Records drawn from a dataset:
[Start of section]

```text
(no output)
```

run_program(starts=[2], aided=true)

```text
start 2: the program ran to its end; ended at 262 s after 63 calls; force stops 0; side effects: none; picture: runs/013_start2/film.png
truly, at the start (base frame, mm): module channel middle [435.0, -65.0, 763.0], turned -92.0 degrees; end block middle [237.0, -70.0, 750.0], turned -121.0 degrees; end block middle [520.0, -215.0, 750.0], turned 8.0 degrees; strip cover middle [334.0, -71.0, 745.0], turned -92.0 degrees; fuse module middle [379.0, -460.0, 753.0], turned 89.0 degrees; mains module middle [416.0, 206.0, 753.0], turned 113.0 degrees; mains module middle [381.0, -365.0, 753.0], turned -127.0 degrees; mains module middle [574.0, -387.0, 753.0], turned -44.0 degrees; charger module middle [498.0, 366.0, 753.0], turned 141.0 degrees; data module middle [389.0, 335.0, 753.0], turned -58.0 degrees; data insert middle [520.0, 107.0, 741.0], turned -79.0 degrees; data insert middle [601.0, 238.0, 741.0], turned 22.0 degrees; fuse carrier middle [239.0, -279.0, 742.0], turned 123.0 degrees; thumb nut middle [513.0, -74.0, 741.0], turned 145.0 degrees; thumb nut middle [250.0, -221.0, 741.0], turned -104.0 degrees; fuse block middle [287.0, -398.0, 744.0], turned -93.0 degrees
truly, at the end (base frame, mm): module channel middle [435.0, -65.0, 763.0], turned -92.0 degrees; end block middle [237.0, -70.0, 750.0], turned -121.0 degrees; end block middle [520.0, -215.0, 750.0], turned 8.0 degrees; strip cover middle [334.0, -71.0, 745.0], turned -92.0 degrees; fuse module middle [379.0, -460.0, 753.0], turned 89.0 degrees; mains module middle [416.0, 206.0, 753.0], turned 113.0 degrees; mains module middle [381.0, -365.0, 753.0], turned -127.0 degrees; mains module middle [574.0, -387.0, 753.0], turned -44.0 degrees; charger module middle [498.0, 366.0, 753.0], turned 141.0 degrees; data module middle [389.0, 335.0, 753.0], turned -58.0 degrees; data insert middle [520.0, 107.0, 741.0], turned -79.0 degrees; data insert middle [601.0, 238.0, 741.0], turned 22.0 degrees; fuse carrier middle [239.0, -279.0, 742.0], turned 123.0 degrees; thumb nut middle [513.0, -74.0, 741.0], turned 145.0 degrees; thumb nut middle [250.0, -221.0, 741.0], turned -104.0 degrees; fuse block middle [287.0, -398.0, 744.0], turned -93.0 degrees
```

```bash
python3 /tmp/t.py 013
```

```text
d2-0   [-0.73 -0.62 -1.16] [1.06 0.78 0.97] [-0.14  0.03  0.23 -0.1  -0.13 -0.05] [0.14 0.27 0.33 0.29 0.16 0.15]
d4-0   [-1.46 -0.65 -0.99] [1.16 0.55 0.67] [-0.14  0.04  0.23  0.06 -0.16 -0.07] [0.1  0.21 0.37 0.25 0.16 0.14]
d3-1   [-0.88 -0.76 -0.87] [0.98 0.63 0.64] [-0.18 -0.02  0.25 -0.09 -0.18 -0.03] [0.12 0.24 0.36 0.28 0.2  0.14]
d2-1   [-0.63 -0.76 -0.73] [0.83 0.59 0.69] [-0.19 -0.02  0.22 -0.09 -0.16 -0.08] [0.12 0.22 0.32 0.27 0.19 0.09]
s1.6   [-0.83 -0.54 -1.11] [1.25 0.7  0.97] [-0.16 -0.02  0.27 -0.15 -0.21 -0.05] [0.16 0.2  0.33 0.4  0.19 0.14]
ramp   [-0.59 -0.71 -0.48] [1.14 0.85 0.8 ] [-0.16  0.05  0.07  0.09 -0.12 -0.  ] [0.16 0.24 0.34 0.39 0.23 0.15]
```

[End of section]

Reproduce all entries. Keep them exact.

```text
(no output)
```

run_program(starts=[2], aided=true)

```text
start 2: the program ran to its end; ended at 262 s after 63 calls; force stops 0; side effects: none; picture: runs/013_start2/film.png
truly, at the start (base frame, mm): module channel middle [435.0, -65.0, 763.0], turned -92.0 degrees; end block middle [237.0, -70.0, 750.0], turned -121.0 degrees; end block middle [520.0, -215.0, 750.0], turned 8.0 degrees; strip cover middle [334.0, -71.0, 745.0], turned -92.0 degrees; fuse module middle [379.0, -460.0, 753.0], turned 89.0 degrees; mains module middle [416.0, 206.0, 753.0], turned 113.0 degrees; mains module middle [381.0, -365.0, 753.0], turned -127.0 degrees; mains module middle [574.0, -387.0, 753.0], turned -44.0 degrees; charger module middle [498.0, 366.0, 753.0], turned 141.0 degrees; data module middle [389.0, 335.0, 753.0], turned -58.0 degrees; data insert middle [520.0, 107.0, 741.0], turned -79.0 degrees; data insert middle [601.0, 238.0, 741.0], turned 22.0 degrees; fuse carrier middle [239.0, -279.0, 742.0], turned 123.0 degrees; thumb nut middle [513.0, -74.0, 741.0], turned 145.0 degrees; thumb nut middle [250.0, -221.0, 741.0], turned -104.0 degrees; fuse block middle [287.0, -398.0, 744.0], turned -93.0 degrees
truly, at the end (base frame, mm): module channel middle [435.0, -65.0, 763.0], turned -92.0 degrees; end block middle [237.0, -70.0, 750.0], turned -121.0 degrees; end block middle [520.0, -215.0, 750.0], turned 8.0 degrees; strip cover middle [334.0, -71.0, 745.0], turned -92.0 degrees; fuse module middle [379.0, -460.0, 753.0], turned 89.0 degrees; mains module middle [416.0, 206.0, 753.0], turned 113.0 degrees; mains module middle [381.0, -365.0, 753.0], turned -127.0 degrees; mains module middle [574.0, -387.0, 753.0], turned -44.0 degrees; charger module middle [498.0, 366.0, 753.0], turned 141.0 degrees; data module middle [389.0, 335.0, 753.0], turned -58.0 degrees; data insert middle [520.0, 107.0, 741.0], turned -79.0 degrees; data insert middle [601.0, 238.0, 741.0], turned 22.0 degrees; fuse carrier middle [239.0, -279.0, 742.0], turned 123.0 degrees; thumb nut middle [513.0, -74.0, 741.0], turned 145.0 degrees; thumb nut middle [250.0, -221.0, 741.0], turned -104.0 degrees; fuse block middle [287.0, -398.0, 744.0], turned -93.0 degrees
```

```bash
python3 /tmp/t.py 013
```

```text
d2-0   [-0.73 -0.62 -1.16] [1.06 0.78 0.97] [-0.14  0.03  0.23 -0.1  -0.13 -0.05] [0.14 0.27 0.33 0.29 0.16 0.15]
d4-0   [-1.46 -0.65 -0.99] [1.16 0.55 0.67] [-0.14  0.04  0.23  0.06 -0.16 -0.07] [0.1  0.21 0.37 0.25 0.16 0.14]
d3-1   [-0.88 -0.76 -0.87] [0.98 0.63 0.64] [-0.18 -0.02  0.25 -0.09 -0.18 -0.03] [0.12 0.24 0.36 0.28 0.2  0.14]
d2-1   [-0.63 -0.76 -0.73] [0.83 0.59 0.69] [-0.19 -0.02  0.22 -0.09 -0.16 -0.08] [0.12 0.22 0.32 0.27 0.19 0.09]
s1.6   [-0.83 -0.54 -1.11] [1.25 0.7  0.97] [-0.16 -0.02  0.27 -0.15 -0.21 -0.05] [0.16 0.2  0.33 0.4  0.19 0.14]
ramp   [-0.59 -0.71 -0.48] [1.14 0.85 0.8 ] [-0.16  0.05  0.07  0.09 -0.12 -0.  ] [0.16 0.24 0.34 0.39 0.23 0.15]
```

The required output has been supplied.